Kondisi tersebut menunjukkan kualitas pendidikan dinegara kita masih sangat jauh dari kondisi ideal. Sehingga tidak aneh jika negara kita termasuk peringkat terendah dalam kualitas pendidikan. Pendidikan karakter yang dicanangkan oleh pemerintah ternyata tak mampu membentuk generasi bangsa menjadi generasi yang berkarakter baik. Hal ini menjadi tantangan tersendiri bagi negara, khususnya guru dalam meningkatkan kualitas pendidikan dan menjawab segala tantangan global.
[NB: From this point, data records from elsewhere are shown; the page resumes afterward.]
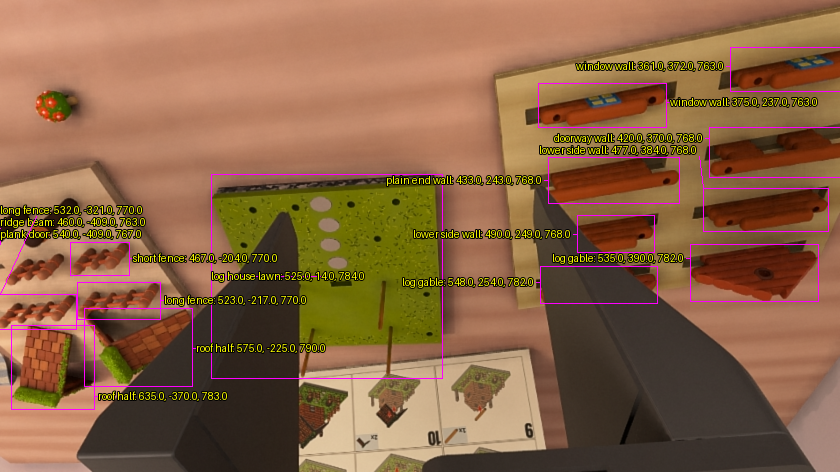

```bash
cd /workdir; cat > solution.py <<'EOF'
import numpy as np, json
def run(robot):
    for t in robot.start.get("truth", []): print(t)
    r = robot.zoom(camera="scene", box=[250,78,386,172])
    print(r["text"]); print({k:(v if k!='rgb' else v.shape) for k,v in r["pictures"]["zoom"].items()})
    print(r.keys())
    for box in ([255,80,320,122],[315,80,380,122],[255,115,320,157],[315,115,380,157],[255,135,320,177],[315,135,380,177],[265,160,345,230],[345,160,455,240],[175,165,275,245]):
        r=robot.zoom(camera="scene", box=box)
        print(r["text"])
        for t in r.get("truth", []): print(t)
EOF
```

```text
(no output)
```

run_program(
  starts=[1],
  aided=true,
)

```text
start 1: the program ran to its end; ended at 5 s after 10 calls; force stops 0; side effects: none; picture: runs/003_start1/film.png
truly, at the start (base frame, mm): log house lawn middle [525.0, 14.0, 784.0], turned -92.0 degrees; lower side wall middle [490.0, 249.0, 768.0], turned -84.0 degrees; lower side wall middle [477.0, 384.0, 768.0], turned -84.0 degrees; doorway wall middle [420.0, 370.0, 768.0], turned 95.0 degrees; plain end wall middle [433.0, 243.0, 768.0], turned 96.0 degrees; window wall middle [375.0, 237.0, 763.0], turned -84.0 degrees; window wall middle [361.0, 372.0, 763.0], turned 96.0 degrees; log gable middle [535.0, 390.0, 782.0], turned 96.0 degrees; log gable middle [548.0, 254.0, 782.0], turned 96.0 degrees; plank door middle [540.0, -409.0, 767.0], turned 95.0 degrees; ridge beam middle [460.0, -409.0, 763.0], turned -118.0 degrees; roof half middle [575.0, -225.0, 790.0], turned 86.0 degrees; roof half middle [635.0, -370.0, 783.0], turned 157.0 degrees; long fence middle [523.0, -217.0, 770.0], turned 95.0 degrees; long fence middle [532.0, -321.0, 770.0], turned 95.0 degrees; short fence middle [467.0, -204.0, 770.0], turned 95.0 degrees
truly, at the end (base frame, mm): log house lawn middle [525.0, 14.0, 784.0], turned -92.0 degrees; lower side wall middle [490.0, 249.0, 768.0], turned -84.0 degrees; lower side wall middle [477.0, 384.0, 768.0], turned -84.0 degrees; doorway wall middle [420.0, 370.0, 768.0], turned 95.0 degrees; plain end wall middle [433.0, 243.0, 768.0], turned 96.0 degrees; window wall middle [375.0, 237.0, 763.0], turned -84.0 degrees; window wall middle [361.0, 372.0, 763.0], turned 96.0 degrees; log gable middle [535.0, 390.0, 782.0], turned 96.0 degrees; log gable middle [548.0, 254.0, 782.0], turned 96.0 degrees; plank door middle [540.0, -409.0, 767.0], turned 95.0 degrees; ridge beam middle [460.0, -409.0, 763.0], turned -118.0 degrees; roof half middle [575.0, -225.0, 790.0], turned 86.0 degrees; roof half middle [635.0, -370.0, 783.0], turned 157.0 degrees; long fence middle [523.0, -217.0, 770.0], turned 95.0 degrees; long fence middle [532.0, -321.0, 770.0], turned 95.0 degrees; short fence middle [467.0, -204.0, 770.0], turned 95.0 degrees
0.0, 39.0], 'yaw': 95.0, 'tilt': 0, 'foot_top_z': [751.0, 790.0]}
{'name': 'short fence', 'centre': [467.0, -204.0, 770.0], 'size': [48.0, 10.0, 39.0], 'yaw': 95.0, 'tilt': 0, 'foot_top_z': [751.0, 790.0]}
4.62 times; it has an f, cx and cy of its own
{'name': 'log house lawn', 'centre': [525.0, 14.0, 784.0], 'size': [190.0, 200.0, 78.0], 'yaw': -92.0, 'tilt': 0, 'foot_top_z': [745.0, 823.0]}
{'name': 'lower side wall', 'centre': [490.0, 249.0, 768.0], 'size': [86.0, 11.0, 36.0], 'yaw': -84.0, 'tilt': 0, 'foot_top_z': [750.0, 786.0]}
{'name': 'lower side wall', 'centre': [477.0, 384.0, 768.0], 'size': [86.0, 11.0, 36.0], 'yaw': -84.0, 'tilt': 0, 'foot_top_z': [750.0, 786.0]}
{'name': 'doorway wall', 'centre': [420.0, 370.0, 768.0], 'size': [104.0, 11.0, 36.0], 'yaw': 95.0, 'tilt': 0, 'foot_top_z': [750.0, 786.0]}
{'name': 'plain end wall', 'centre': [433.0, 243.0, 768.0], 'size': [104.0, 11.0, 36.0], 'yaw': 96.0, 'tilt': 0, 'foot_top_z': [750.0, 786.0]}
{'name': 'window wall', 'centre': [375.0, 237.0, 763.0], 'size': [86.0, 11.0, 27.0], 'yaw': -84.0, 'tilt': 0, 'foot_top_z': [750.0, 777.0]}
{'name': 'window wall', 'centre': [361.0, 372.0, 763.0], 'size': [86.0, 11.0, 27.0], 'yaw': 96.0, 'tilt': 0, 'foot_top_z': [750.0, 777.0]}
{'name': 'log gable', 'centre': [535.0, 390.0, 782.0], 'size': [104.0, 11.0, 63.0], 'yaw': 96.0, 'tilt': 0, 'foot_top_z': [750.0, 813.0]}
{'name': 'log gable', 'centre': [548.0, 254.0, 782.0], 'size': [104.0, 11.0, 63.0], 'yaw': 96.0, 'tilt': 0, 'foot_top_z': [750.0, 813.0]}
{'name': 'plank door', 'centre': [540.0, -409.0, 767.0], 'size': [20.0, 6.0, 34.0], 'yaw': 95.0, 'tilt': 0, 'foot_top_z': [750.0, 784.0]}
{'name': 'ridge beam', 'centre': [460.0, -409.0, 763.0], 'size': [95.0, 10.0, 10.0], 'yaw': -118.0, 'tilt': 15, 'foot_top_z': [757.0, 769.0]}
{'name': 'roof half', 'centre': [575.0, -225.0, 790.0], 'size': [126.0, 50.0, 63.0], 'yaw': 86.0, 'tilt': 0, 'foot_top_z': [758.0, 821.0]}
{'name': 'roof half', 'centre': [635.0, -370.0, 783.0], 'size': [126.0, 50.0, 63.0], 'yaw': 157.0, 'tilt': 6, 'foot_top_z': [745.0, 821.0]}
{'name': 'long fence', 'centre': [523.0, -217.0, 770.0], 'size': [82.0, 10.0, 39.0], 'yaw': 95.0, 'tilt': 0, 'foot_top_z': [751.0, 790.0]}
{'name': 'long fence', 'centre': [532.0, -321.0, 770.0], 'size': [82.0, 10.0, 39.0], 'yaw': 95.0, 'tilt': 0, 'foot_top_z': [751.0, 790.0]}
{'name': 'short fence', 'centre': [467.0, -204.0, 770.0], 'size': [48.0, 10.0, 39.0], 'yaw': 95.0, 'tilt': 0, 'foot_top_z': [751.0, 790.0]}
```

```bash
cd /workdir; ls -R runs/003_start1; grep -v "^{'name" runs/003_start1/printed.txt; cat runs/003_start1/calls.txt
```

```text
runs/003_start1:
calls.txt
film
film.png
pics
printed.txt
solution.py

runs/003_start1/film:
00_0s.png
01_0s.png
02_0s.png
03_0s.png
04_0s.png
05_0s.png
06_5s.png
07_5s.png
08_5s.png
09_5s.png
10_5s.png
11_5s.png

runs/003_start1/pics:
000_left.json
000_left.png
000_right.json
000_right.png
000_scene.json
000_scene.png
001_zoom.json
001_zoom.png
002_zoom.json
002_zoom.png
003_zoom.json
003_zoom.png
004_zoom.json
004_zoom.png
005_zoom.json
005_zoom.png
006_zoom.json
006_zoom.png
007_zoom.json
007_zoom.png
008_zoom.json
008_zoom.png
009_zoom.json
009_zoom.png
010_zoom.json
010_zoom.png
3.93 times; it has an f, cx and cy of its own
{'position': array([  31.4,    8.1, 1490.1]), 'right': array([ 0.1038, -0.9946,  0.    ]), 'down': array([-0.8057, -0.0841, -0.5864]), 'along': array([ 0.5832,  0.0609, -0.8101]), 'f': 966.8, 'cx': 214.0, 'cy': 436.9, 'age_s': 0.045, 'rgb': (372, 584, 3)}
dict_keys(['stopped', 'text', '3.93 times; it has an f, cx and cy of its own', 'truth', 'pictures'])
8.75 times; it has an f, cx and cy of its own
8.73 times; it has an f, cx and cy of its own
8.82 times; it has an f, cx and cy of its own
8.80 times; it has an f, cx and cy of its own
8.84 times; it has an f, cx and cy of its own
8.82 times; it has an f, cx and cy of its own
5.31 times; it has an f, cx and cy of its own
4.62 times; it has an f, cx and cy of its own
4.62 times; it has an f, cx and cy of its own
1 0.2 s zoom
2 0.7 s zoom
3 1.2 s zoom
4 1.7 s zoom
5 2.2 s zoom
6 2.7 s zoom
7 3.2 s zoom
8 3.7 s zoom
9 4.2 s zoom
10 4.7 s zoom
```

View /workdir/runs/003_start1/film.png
Khususnya di era revolusi industri 4.0 (RI 4.0) saat ini, dimana cendrung peran manusia tergantikan oleh mesin.
Tantangan zaman saat ini menjadikan peran guru dituntut mampu memenuhi segala kompetensinya. Zaman yang menjadikan teknologi canggih menjadi bagian dari kebutuhan pokok, ternyata memberikan banyak dampak pada perilaku generasi. Pilihan untuk menjadi LGBT, hubungan tanpa ikatan pernikahan, perilaku bebas serta orientasi pada karir dan masa depan yang lebih tinggi tumbuh menjadi gaya hidup. Menurut M. Yani, Deputi Keluarga Sejahtera dan Pembangunan Keluarga BKKBN, bahwa perilaku generasi saat ini tidak terlepas dari berbagai media digital dan produk budaya populer yang mempengaruhi gaya hidup remaja Indonesia (m.tribunnews.com).
Sehingga generasi saat ini sangat membutuhkan kepahlawanan guru-guru mereka. Guru merupakan sosok yang menjadi tempat mengadu bagi para remaja disaat mereka menghadapi berbagai persoalan. Tempat mereka membahas persoalan yang mereka hadapi untuk mendapatkan pembelajaran dan pendidikan yang membuat mereka mampu menyelesaikan persoalan dengan cara terbaik. Karena guru adalah sosok yang tampil sebagai model ideal bagi suatu generasi. Guru adalah pelaksana riil dari sebuah sistem pendidikan, yang memberi pengaruh langsung dalam mendidik, membimbing dan mengajar generasi bangsa.
Namun sayangnya, di zaman sekarang guru seperti makan buah simalakama. Bagaimana tidak, jangankan membantu menyelesaikan persoalan generasi, justru guru sedang sibuk menghadapi persoalan mereka yang tak sedikit. Tuntutan kerja terhadap guru yang tak jarang membuat mereka stress, berbagai tugas administrasi yang juga harus mereka kerjakan selain tugas pokok melakukan pendidikan dan pengajaran terhadap generasi bangsa.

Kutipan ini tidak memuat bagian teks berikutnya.